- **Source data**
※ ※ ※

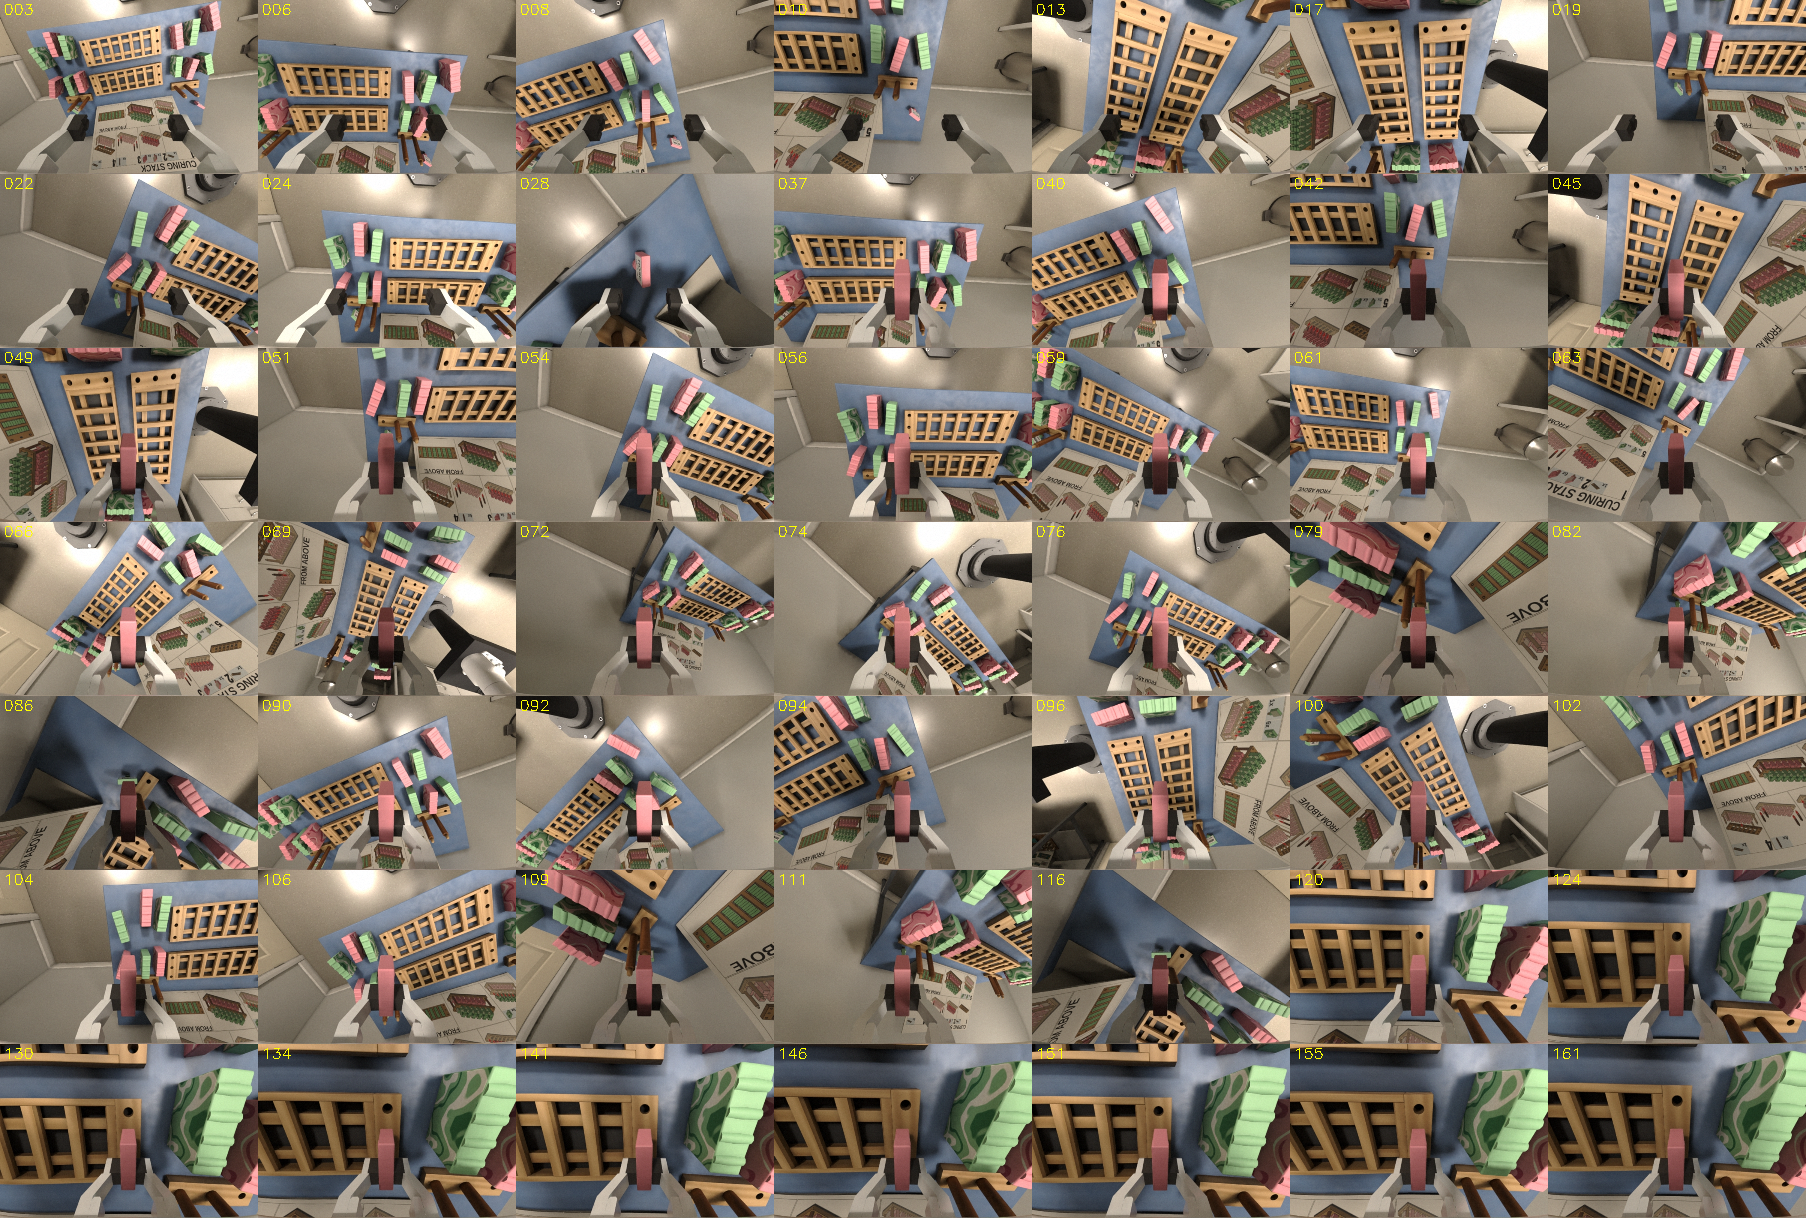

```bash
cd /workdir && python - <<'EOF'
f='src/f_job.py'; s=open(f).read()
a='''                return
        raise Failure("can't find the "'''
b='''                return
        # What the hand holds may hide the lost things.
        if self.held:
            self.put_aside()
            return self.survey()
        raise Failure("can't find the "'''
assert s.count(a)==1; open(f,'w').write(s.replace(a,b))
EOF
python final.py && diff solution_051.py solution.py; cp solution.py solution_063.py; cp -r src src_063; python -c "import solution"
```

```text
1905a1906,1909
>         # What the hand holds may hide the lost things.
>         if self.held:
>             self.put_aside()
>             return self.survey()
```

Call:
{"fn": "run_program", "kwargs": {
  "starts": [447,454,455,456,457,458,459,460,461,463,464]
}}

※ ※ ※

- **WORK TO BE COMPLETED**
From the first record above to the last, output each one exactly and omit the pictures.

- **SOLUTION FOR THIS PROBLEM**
```bash
cd /workdir && python - <<'EOF'
f='src/f_job.py'; s=open(f).read()
a='''                return
        raise Failure("can't find the "'''
b='''                return
        # What the hand holds may hide the lost things.
        if self.held:
            self.put_aside()
            return self.survey()
        raise Failure("can't find the "'''
assert s.count(a)==1; open(f,'w').write(s.replace(a,b))
EOF
python final.py && diff solution_051.py solution.py; cp solution.py solution_063.py; cp -r src src_063; python -c "import solution"
```

```text
1905a1906,1909
>         # What the hand holds may hide the lost things.
>         if self.held:
>             self.put_aside()
>             return self.survey()
```

Call:
{"fn": "run_program", "kwargs": {
  "starts": [447,454,455,456,457,458,459,460,461,463,464]
}}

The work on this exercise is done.